Zu jW vom 19./20.7.: »Der Mann der ›­Wende‹«

Noch-CDU-Bundestagsfraktionsvorsitzender Jens Spahn gibt eine Mitschuld zu: Es wäre seine Aufgabe gewesen, dafür zu sorgen, dass die Unionsfraktion gemeinsam mit den anderen demokratischen Parteien die Zweidrittelmehrheit für die Richterwahl zum Bundesverfassungsgericht »liefern«. Spahn hat dafür gesorgt, dass alle Bundestagsabgeordneten öffentlich sehen konnten, dass sich die Union nicht an Absprachen – auch mit dem Nochkoalitionspartner SPD – hält. Wir fühlen uns an die Endphase der Ampelkoalition bezüglich der FDP erinnert. Die Union ist also genauso unzuverlässig wie seinerzeit die FDP Christian Lindners. Und das bereits nach 70 Tagen der neuen Mini-»Groko«! Das ist eine besondere Leistung von Noch-CDU-Bundeskanzler Friedrich Merz.

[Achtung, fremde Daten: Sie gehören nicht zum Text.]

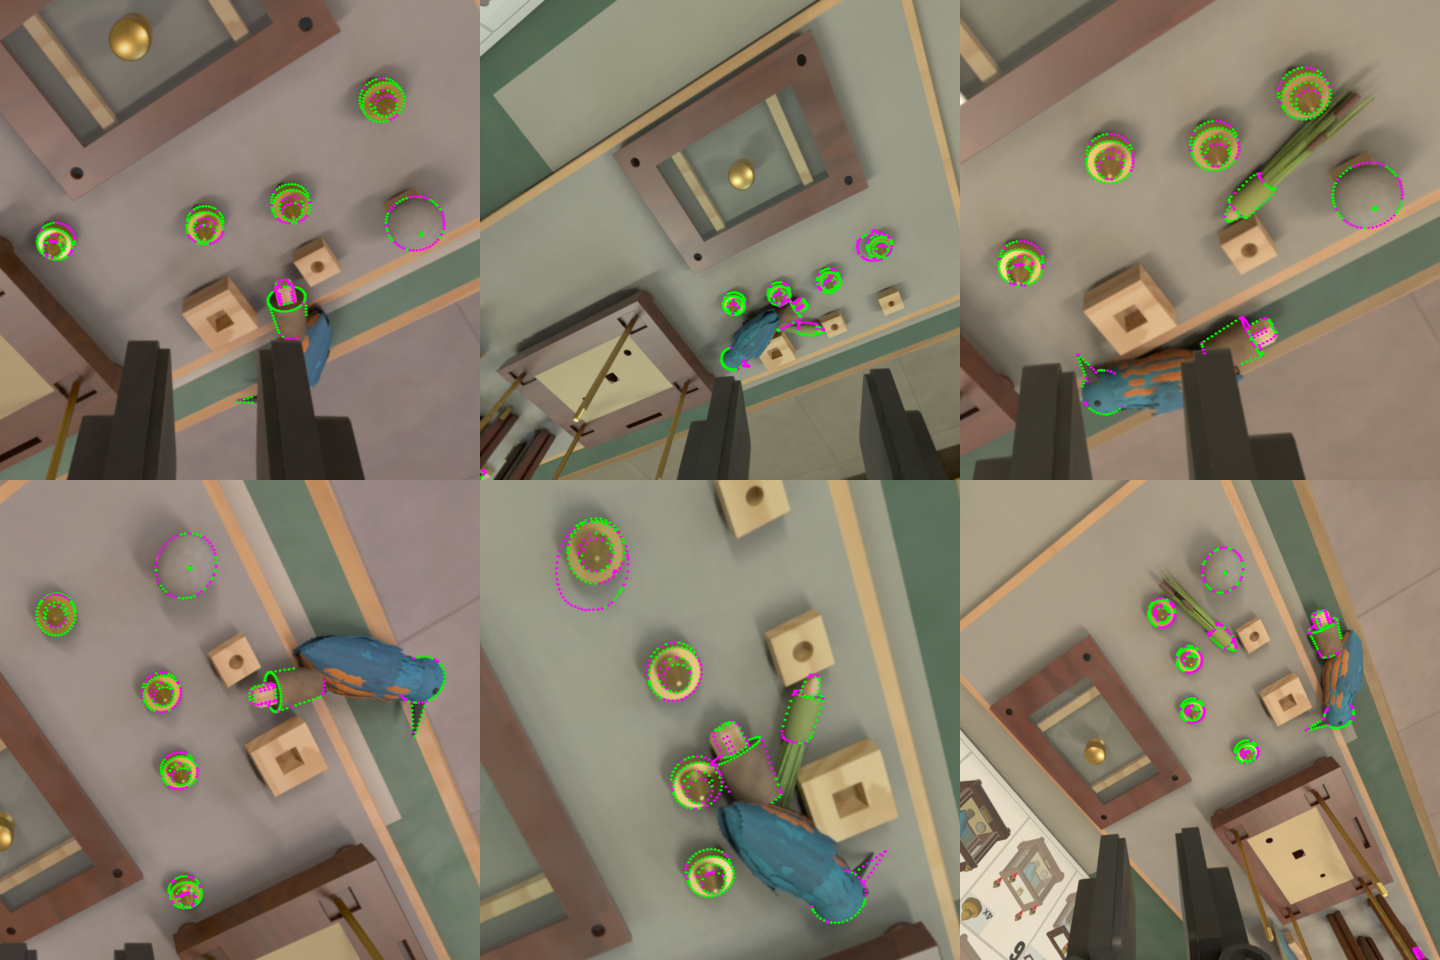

Im TV-Sommergespräch hat er am Sonntag nach dem Chaosfreitag des Bundestages wieder mal einen rausgehauen: Es sei doch alles gar nicht so schlimm; der Jens Spahn mache das schon. Der träumt von einer AfD-Union-Bundesregierung mit ihm als »Möchtegernkanzler« von Alice Weidels Gnaden: Alice im Wunderland. Brandgefährlich ist das für alle Sozialdemokraten! Jetzt ist der richtige Zeitpunkt für die Jusos in der kleinsten SPD-Bundestagsfraktion aller Zeiten, das Chaos in der SPD-Bundestagsfraktion unter Vizekanzler und größtem SPD-Wahlverlierer aller Zeiten Lars Klingbeil zu beenden: Wahltag wird auch künftig für die SPD Zahltag sein! Die Fünfprozenthürde kommt immer näher! Eine Fehleinschätzung jagt bei Friedrich Merz und Jens Spahn die nächste. Die Schuhe des Bundeskanzlers und des Fraktionsvorsitzenden sind beiden eindeutig zu groß.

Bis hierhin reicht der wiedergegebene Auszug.